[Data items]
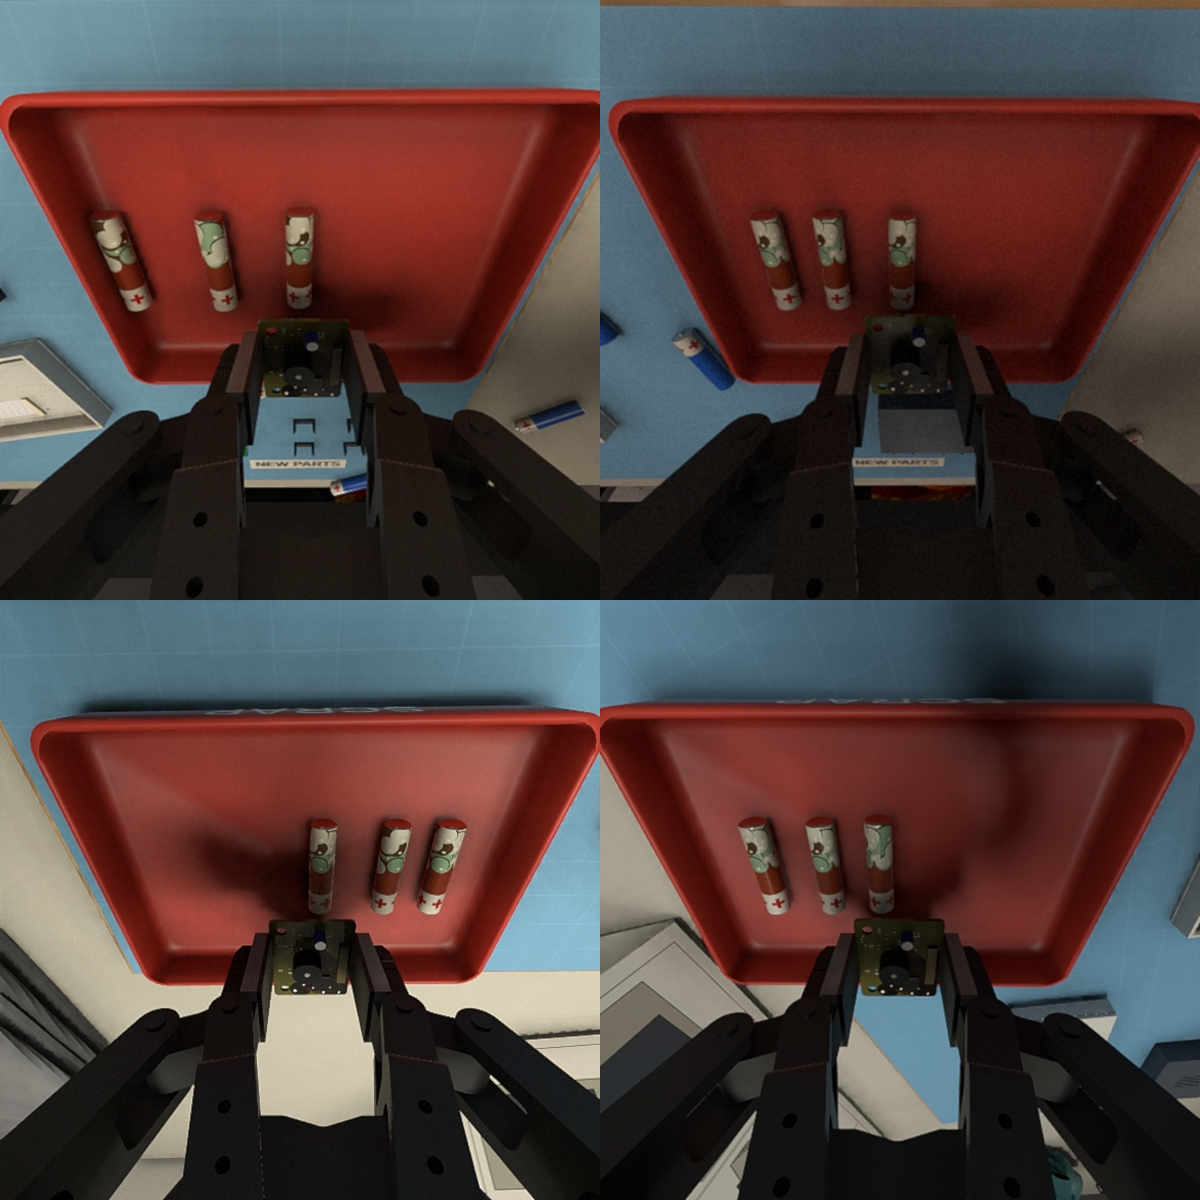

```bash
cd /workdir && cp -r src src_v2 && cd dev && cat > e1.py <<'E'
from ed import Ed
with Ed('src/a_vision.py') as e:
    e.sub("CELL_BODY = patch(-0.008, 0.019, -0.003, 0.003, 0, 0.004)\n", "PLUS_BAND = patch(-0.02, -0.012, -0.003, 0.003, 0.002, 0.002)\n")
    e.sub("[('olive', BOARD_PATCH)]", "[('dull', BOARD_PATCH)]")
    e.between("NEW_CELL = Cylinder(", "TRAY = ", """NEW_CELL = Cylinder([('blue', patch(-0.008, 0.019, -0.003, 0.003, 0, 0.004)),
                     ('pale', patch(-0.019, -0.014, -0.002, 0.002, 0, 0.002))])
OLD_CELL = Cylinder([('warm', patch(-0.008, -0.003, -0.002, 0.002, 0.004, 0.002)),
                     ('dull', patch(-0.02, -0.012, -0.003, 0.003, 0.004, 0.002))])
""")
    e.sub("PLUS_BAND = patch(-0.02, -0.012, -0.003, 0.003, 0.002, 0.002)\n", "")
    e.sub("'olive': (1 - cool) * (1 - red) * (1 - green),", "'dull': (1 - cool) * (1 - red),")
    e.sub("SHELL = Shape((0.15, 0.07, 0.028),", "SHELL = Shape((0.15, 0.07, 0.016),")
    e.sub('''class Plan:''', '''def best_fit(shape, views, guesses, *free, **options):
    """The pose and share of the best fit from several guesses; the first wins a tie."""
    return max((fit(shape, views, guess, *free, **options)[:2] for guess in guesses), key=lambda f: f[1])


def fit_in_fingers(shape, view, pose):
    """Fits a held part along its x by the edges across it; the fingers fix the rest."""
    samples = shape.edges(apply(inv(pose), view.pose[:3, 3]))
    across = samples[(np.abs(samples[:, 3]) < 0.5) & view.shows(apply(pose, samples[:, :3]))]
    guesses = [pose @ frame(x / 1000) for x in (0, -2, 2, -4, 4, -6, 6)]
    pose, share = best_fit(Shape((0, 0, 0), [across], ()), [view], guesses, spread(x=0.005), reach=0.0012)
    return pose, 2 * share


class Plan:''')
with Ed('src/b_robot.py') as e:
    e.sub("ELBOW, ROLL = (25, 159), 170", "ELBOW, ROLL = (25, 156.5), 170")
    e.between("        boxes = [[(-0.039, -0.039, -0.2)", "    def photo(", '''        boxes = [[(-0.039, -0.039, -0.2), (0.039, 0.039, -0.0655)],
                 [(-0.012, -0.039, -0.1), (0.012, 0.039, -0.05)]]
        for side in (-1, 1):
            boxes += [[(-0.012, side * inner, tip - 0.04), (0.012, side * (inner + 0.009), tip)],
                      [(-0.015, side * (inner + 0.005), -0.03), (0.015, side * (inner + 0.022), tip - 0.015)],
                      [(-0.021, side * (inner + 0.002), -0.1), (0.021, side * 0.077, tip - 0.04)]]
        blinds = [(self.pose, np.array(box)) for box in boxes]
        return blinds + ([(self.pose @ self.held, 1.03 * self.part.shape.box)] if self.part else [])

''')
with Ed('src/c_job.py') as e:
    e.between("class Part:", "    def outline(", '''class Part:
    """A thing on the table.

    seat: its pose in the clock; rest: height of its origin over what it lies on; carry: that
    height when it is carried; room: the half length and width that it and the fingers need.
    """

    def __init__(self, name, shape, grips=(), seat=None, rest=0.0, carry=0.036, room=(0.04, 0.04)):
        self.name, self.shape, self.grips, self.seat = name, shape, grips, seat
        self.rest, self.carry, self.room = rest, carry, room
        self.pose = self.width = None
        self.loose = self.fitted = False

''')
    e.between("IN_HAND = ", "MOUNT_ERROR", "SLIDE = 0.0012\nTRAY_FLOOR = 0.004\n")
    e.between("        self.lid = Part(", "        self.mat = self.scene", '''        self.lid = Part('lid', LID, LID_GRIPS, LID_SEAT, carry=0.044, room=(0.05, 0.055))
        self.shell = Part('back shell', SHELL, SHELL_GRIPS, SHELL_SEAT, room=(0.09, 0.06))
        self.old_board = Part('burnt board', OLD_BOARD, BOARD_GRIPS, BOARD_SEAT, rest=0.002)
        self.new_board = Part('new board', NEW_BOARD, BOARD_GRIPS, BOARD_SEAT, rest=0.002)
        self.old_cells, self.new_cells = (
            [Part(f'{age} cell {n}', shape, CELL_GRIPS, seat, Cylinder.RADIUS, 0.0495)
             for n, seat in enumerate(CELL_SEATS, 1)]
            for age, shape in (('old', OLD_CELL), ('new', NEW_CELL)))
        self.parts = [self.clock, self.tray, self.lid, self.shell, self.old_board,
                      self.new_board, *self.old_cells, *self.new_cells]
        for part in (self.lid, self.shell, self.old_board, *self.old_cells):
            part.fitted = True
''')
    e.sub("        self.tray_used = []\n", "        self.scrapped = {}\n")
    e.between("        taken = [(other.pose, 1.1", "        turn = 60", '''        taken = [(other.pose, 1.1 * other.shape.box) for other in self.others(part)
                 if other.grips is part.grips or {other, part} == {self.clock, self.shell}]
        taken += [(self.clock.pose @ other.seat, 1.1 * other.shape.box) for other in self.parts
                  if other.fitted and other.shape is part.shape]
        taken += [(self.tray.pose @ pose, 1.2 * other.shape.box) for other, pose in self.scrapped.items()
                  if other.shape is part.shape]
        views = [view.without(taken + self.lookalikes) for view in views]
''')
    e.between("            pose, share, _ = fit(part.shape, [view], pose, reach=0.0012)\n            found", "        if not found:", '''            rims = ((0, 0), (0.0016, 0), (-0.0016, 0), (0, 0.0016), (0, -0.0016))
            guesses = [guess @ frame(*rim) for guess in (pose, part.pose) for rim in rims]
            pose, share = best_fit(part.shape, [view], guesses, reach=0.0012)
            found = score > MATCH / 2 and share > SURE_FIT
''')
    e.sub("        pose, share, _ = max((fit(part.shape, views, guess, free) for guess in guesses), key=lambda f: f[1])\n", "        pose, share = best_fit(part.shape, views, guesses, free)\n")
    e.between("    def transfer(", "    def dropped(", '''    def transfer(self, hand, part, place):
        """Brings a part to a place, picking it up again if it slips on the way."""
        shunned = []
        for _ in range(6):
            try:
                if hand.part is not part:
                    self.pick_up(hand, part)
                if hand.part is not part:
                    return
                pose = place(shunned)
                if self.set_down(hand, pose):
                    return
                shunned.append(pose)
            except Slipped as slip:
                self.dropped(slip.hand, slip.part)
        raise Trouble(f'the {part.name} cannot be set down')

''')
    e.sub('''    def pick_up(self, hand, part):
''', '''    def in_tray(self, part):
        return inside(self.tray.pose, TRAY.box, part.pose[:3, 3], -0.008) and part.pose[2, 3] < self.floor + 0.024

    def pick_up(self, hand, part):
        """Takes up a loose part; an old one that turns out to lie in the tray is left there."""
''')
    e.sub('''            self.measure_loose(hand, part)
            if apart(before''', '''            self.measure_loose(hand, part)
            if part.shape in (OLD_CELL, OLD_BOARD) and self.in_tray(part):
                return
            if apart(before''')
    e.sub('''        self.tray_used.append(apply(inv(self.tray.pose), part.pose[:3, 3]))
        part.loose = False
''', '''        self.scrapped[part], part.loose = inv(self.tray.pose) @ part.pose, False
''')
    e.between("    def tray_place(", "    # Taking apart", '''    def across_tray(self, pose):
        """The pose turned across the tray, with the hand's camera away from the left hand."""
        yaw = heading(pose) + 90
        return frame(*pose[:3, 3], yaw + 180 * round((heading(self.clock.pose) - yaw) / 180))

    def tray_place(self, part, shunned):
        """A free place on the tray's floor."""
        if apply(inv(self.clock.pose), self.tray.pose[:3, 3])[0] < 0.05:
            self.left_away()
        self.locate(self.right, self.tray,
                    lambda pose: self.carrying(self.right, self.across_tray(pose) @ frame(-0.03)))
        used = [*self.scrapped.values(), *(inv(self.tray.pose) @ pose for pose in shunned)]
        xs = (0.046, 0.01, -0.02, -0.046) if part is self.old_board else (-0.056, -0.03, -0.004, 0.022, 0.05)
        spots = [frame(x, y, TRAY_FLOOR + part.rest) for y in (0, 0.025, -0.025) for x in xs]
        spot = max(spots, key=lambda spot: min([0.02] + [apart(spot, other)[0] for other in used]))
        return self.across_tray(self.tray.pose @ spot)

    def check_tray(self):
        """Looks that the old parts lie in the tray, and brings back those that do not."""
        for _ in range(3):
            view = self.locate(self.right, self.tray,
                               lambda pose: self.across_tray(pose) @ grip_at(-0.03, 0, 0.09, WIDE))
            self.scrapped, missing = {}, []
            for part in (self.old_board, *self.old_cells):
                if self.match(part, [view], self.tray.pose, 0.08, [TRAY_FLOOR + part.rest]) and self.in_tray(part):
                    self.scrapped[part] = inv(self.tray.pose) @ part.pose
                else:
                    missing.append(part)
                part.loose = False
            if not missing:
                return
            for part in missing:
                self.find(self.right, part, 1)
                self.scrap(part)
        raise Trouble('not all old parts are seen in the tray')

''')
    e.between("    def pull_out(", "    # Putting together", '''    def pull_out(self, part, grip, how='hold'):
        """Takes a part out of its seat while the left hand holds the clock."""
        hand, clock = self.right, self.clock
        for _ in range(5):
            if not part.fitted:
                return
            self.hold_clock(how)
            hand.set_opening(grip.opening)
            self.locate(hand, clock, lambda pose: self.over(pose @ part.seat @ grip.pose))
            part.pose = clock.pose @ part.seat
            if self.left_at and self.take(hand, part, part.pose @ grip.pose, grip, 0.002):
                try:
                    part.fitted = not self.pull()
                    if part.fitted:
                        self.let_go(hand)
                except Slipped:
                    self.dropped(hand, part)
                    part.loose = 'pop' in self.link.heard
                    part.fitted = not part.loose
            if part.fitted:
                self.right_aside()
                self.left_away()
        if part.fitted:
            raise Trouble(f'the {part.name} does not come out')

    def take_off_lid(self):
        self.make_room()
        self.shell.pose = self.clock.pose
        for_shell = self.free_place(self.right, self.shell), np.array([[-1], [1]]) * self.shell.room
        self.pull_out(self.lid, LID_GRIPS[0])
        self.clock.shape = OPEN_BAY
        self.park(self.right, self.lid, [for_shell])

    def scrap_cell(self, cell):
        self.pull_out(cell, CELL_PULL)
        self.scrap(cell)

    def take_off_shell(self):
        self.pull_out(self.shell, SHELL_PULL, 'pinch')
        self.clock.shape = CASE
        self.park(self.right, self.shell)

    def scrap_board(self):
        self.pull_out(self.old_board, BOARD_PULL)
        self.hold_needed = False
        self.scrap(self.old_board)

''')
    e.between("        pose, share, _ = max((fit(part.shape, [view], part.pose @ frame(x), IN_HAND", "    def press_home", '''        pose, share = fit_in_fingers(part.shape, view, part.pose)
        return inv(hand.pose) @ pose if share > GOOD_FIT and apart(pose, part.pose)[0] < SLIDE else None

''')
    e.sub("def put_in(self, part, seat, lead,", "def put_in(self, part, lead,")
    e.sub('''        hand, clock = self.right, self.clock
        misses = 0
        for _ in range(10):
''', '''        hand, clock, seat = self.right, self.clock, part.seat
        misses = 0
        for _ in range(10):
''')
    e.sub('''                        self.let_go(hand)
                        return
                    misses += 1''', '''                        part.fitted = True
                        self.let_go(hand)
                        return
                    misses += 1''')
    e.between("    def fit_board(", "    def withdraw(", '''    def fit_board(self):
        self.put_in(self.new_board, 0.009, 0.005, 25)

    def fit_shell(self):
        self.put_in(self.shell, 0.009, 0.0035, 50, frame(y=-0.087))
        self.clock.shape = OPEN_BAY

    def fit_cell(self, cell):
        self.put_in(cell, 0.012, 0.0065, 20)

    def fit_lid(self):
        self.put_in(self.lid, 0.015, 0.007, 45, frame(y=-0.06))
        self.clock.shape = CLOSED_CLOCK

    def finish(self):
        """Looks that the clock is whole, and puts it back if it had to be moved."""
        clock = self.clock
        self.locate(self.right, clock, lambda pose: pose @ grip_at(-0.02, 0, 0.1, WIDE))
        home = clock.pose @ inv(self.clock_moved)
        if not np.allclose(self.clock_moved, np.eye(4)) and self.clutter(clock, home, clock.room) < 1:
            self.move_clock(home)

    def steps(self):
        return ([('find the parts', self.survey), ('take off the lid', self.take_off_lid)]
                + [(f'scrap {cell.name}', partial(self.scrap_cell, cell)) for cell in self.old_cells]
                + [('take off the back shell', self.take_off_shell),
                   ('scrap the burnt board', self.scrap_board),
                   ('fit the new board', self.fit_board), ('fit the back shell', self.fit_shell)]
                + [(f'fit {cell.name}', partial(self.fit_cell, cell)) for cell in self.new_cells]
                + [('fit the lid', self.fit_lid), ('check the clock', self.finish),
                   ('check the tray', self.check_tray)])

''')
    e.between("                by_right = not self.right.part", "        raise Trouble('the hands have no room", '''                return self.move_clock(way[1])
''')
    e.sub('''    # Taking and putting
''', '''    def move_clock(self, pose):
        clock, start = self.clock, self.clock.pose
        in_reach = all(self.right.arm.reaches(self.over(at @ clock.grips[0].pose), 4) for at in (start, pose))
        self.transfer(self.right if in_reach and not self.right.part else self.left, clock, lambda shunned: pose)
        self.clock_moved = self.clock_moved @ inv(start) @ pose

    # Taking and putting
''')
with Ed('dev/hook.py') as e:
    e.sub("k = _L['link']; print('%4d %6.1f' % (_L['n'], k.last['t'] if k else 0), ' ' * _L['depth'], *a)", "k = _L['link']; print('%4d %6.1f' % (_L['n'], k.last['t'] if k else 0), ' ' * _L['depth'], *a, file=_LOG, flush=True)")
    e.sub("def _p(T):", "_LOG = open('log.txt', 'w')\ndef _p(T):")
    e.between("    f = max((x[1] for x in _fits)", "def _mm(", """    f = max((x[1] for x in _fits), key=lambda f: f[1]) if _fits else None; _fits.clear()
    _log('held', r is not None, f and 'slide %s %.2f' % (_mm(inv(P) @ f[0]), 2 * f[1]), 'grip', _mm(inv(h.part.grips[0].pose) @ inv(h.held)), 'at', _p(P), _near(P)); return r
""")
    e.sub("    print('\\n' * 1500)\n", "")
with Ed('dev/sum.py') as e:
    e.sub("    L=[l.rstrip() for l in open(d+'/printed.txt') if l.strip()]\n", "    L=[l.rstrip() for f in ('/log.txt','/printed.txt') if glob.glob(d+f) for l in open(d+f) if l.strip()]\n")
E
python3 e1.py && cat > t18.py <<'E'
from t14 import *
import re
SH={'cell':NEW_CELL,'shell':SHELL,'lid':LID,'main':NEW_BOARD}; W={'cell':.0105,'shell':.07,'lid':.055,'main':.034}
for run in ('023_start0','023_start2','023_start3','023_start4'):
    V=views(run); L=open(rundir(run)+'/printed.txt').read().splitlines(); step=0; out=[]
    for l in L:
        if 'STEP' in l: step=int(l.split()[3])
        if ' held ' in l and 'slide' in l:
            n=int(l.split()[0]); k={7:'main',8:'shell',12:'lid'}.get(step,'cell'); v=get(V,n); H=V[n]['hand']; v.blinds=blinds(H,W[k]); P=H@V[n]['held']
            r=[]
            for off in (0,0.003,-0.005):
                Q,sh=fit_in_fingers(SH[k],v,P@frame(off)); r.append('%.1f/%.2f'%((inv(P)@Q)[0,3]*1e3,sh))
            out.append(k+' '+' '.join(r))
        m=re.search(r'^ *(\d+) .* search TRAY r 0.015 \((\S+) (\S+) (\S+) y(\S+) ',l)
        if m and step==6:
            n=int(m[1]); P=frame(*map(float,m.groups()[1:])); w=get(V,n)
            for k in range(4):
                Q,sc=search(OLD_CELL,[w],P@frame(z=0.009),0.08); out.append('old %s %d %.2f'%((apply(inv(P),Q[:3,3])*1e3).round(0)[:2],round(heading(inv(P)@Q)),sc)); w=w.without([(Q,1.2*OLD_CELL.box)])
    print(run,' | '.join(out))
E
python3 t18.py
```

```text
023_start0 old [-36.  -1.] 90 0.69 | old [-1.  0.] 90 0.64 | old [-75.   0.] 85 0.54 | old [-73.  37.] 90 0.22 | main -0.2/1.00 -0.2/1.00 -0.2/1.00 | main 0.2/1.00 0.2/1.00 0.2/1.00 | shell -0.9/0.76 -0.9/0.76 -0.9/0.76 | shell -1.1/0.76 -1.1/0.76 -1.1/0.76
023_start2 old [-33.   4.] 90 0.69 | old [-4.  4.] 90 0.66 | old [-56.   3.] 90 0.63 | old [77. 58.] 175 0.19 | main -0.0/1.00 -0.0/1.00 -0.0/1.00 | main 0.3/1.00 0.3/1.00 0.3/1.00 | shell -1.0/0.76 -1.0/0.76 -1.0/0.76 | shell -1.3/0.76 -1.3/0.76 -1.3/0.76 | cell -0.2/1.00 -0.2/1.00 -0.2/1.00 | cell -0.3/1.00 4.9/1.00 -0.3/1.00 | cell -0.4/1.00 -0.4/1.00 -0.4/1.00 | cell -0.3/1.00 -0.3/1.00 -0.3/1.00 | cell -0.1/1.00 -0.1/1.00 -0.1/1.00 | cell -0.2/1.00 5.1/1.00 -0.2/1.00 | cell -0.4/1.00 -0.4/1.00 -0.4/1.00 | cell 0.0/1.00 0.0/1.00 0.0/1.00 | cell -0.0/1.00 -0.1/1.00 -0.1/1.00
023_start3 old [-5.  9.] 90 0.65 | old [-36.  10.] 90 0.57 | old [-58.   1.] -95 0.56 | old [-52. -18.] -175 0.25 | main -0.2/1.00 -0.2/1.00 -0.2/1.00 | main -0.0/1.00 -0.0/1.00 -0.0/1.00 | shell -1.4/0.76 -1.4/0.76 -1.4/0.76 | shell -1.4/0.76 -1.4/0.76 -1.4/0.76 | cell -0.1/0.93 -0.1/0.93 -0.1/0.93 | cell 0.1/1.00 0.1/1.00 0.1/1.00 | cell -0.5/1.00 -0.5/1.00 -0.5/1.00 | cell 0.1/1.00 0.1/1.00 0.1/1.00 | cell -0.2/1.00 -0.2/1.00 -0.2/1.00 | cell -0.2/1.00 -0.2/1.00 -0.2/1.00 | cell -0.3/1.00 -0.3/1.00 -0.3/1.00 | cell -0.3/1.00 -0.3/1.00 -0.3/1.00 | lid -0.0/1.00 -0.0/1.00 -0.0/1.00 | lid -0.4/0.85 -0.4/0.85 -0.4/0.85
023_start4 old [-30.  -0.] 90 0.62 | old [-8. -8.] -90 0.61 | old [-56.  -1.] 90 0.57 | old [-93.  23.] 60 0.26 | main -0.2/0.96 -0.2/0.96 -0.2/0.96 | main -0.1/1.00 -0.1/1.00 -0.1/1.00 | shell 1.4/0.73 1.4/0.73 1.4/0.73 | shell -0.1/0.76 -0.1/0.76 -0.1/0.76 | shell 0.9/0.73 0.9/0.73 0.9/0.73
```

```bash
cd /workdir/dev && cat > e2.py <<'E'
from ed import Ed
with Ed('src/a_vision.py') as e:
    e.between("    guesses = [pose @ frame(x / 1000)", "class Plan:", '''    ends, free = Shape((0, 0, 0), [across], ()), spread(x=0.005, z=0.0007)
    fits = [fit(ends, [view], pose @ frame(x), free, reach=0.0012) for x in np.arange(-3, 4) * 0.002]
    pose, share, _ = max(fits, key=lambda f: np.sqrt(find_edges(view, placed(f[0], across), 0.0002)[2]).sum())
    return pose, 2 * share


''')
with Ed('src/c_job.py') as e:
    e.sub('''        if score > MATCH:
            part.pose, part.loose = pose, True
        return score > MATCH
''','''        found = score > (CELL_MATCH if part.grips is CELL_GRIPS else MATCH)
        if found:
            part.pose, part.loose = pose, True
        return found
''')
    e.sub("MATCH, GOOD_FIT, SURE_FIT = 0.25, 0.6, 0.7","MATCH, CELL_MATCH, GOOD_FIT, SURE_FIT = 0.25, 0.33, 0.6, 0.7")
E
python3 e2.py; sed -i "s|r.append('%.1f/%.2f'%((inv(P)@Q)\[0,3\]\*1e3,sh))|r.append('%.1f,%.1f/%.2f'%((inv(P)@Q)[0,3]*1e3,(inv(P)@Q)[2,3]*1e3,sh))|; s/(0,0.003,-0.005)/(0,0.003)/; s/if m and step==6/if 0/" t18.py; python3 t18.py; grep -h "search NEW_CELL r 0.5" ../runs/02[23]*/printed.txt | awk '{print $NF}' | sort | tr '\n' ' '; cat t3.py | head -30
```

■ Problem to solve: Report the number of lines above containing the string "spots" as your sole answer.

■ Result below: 2